Hunched over the bathroom sink, Kageyama couldn't stop the tears. What did he do?


What the fuck did he do to deserve this?


He looked at himself in the mirror. Bloodshot eyes and puffy bags under them, disgusting. His snow pale skin felt soft as he swept over his forearm with his long fingers. The razor blade rested against the sink, it waited for him.

No.. no.. he couldn't.

"Kageyama..?" he heard a voice behind him. A familiar one, but he couldn't quite place it, still. Well, it didn't matter, the last thing he wanted right now was company.

"Go. Away." He groaned quietly and clenched his fists.

"Are you alright there?" The womanly voice came closer and Kageyama felt a hand on his shoulder.

"I said go awa-" He turned around violently and saw Kiyoko behind him.

"I know I'm not much of a talker, but, I know what you were about to do" Kiyoko leaned against the wall behind her and crossed her arms.

"No you don't" was all Kageyama could answer and turned back to the sink.

"Look" Kiyoko walked up to him. At first, he rejected her, but then she rolled up the sleeves of her big sweat-shirt. Kageyama closed his eyes at first, but he realized that she wouldn't leave his side and finally turned around.

He saw Kiyoko, her face stone cold as always. She had her arm stretched out in front of him, revealing a pale under-arm full of traces of tiny, red, cuts.

They were just scars now, faded scars. Daily reminders of what once had happened making her feel like the only way to feel less emotional pain, was to feel physical pain

"Oh no.." Kageyama looked at her with shock on his face, she didn't meet his eyes with her own. She looked down at her pale arm and stroked over the cuts gently.

"This was months ago. When I thought Yachi was dating that guy.." She still didn't lift her look from her arm.

"I felt so stupid for doing something like this for another person. I could've done it because my parents fought, or because one of my best friends killed himself, or because I'm too shy to make friends.." Kageyama saw her tearing up, her face still making no expression.
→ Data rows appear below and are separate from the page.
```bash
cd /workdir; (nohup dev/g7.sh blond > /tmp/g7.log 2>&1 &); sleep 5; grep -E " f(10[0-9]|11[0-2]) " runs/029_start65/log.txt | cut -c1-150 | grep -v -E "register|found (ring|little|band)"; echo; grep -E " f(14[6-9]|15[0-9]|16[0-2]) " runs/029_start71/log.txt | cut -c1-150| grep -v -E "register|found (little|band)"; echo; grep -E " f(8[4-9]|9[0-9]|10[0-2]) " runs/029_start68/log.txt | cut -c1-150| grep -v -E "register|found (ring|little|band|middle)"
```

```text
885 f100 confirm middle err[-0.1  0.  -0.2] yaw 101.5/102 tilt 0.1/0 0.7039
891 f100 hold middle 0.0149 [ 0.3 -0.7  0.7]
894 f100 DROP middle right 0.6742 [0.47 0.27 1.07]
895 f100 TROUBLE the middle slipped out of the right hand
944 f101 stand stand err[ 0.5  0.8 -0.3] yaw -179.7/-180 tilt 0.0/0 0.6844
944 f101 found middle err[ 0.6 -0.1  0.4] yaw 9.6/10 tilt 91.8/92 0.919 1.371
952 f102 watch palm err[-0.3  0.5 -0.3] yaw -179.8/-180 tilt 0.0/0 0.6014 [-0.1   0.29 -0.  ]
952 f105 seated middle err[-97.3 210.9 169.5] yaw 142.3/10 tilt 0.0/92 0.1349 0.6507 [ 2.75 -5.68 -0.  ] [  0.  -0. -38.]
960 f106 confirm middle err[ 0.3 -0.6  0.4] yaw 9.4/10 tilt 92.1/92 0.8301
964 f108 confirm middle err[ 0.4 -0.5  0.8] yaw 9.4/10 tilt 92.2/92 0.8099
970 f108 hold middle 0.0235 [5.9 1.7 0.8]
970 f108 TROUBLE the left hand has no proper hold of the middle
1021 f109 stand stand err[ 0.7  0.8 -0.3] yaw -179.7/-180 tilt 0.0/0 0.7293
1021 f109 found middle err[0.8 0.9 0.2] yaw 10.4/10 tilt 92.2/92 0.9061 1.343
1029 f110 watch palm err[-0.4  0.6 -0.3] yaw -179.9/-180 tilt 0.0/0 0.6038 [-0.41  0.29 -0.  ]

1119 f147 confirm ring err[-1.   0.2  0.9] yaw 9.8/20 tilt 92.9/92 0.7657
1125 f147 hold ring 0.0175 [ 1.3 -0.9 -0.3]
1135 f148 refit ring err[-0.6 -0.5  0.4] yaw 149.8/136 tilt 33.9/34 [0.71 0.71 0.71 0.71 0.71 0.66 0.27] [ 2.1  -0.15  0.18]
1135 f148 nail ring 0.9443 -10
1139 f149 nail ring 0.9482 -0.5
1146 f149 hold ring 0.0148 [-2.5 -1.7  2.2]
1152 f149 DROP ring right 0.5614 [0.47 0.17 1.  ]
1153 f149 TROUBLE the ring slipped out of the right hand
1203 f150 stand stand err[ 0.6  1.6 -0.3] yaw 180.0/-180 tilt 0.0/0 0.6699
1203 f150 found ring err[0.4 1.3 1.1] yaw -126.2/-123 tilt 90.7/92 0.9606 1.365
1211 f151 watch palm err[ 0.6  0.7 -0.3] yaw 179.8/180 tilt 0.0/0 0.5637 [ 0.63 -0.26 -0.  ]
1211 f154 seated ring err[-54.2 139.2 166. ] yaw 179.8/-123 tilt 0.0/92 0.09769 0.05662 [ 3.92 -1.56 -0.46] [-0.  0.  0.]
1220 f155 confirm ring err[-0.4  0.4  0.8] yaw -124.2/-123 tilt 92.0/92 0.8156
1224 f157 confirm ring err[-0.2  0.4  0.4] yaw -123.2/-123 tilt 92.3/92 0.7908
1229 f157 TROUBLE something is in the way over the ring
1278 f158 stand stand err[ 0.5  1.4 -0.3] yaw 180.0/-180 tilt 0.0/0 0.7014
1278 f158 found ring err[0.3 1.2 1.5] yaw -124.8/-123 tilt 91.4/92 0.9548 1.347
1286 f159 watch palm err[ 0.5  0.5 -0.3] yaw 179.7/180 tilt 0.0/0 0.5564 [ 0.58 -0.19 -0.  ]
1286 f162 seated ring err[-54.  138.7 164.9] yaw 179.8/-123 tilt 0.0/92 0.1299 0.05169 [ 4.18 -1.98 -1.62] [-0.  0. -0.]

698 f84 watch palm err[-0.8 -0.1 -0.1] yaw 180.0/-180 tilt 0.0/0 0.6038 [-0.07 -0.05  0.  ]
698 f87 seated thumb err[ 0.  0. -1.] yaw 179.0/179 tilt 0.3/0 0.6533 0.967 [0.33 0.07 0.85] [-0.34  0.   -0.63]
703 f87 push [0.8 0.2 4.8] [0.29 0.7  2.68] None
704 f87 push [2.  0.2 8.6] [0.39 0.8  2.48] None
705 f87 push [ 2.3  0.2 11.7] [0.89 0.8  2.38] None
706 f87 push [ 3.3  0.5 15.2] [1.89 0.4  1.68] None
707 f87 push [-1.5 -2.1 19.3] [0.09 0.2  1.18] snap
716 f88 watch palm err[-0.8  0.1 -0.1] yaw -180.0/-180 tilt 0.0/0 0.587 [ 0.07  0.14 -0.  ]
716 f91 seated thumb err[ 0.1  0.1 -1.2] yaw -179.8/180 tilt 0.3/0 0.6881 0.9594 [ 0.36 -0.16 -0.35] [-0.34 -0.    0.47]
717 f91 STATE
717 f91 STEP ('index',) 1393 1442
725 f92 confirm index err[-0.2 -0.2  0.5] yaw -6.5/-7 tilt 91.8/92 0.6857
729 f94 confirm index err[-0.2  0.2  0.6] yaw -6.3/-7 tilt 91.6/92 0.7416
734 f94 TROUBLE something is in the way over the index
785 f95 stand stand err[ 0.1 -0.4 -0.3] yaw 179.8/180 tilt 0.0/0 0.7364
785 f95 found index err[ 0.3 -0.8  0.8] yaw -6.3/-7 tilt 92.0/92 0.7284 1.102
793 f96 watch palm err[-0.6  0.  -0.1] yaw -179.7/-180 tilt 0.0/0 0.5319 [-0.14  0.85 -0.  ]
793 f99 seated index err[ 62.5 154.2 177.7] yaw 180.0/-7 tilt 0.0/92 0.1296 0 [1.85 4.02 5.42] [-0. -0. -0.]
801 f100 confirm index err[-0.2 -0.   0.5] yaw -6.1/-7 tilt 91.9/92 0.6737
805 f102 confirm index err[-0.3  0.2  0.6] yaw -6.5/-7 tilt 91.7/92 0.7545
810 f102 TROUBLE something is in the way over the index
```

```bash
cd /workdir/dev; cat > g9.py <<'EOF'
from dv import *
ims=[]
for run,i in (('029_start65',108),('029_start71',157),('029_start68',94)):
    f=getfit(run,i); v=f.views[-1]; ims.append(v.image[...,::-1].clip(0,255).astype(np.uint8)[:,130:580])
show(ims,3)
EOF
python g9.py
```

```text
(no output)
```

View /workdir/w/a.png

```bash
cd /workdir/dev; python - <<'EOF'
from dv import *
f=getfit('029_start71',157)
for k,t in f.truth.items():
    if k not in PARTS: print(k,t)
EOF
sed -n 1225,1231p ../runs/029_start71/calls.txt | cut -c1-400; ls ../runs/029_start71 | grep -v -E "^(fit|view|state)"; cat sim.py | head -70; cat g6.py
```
But her emotion shone through, her cracking voice gave away as she tried so hard to hold back the tears.

"But no" she said "I did it because I thought that my teenage crush didn't love me back. I can't believe I was so stupid." Kiyoko started crying, putting her hand over her face to try and hide. A loud ugly cry, not like the one you'd expect from a beautiful lady such as Kiyoko.

Kageyama didn't know what to do. He sucked at this.

For a moment he forgot his own problems, he watched her break down in front of him and he actually felt like helping her. But he didn't know how.

He got closer to her and awkwardly patted her shoulder. "There.. there" he said in an attempt to comfort her.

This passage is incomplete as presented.